Battle Ground (The Dresden Files #17) - Jim Butcher Page 0,39

Winter mantle’s influence. As it was, I kept enough awareness to twist on the way down and keep from getting any broken bones—and once I’d hit, kept my breath, drew in my will, and shouted, “Repellere!”

Naked, unseen force exploded out of me in a half sphere, a wave of thick, heavy energy that lifted the Huntsmen from their feet and flung them a dozen feet back through the air. They twisted and bent in graceful arcs as they went, and every damned one of them landed on all fours like some kind of big ugly cat.

I was on my feet by the time they were, but my shoulder wasn’t working so good. I was pretty sure it had been dislocated.

One of the Huntsmen made a sound like a wild boar, and the others moved, clearing to one side as it lowered its spear and readied another blast.

I cross-drew the coach gun from its scabbard, thumbed back the hammers as I raised it, and let him have it with both barrels of Dragon’s Breath.

Dragon’s Breath is a specialty shotgun ammunition. It normally consists mainly of hard pellets of magnesium.

But Molly’s people had added white phosphorus into these rounds.

Twin fireballs bellowed from the coach gun and splattered the top half of the lead Huntsman in a cloud of white-hot pellets of burning magnesium and white phosphorous.

The burning metal didn’t stop burning just because it had been buried deep in the thing’s flesh, and the Huntsman and a five-foot circle of grass around it burst into flames, sending up a squealing scream from the creature that felt like it could burst my eardrums. It thrashed horribly, staggering in a small circle before falling to its hands and knees.

I dropped the coach gun, turned toward the other three, and started to bring up my shield again—but one of them had rolled a higher initiative this round, and a little horn-handled knife tumbled past the hem of my duster and sank into my thigh.

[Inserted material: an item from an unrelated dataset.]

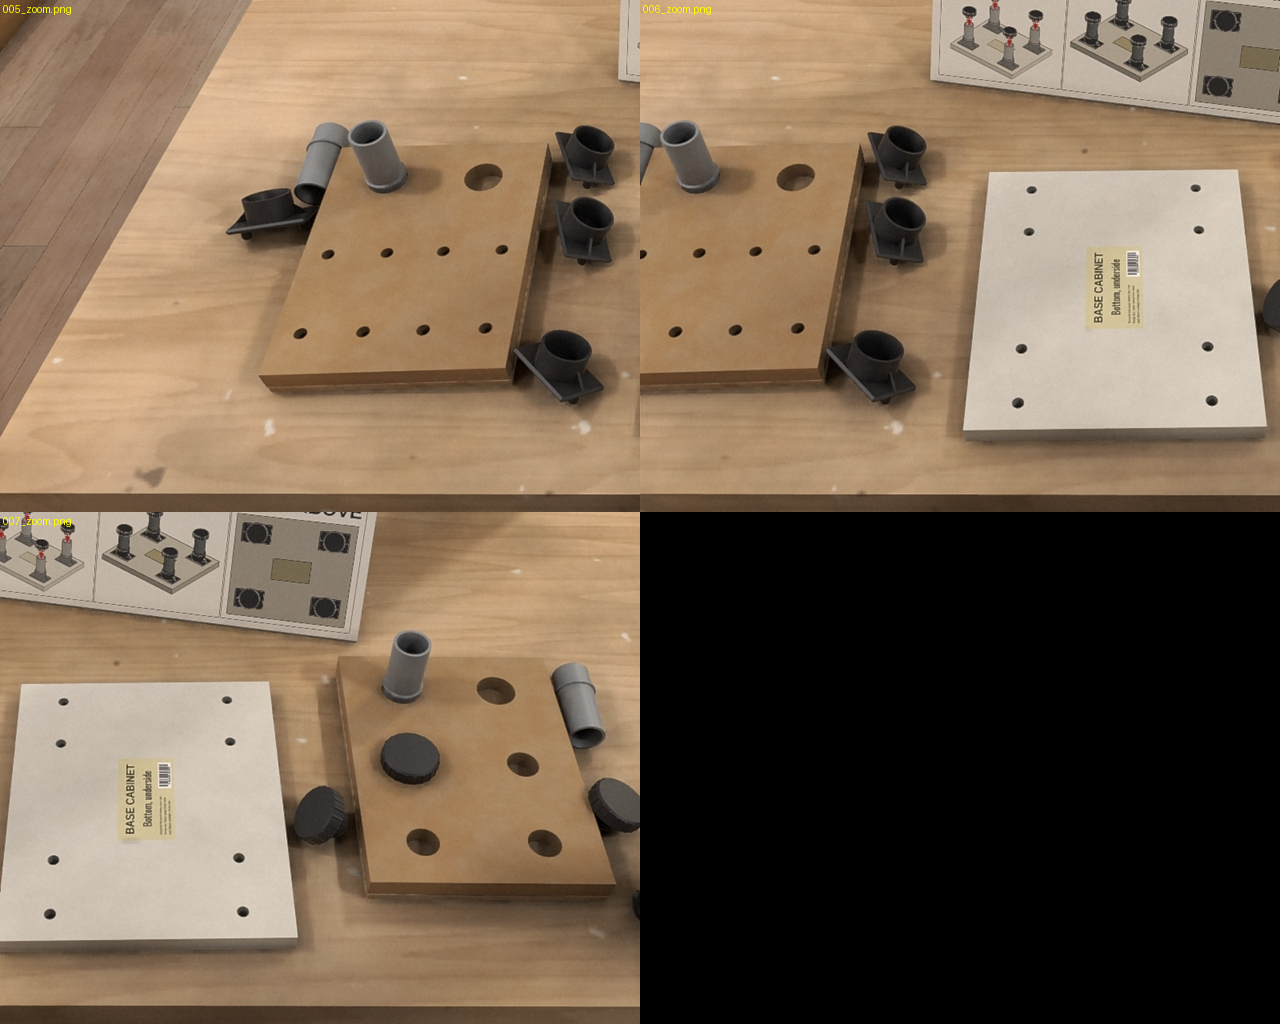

Agony seared through me as if the knife had been white-hot. Pain had been a long-absent visitor in my daily experience, and its sudden arrival sucked the wind out of my lungs. Fire pierced my leg like a bar of red-hot metal. I could feel it searing me to the very marrow of my bones.

At the same time, my shoulder exploded in silver threads of nerve-rending torment as my rotator cuff screamed in protest at the damage.

Iron. The bane of the Fae and their magics.

The Winter mantle screamed.

I staggered and fell to a knee as I seized the bone handle of the little knife and wrenched it out of my leg—just in time to catch a stomping kick to the sternum that knocked me back in a short, brutal arc to the ground. Stars exploded in my vision and something in my head felt loose and hot. The breath was gone from my lungs. I tried to gather my will again, but they piled onto me, tearing with nails and biting, for crying out loud.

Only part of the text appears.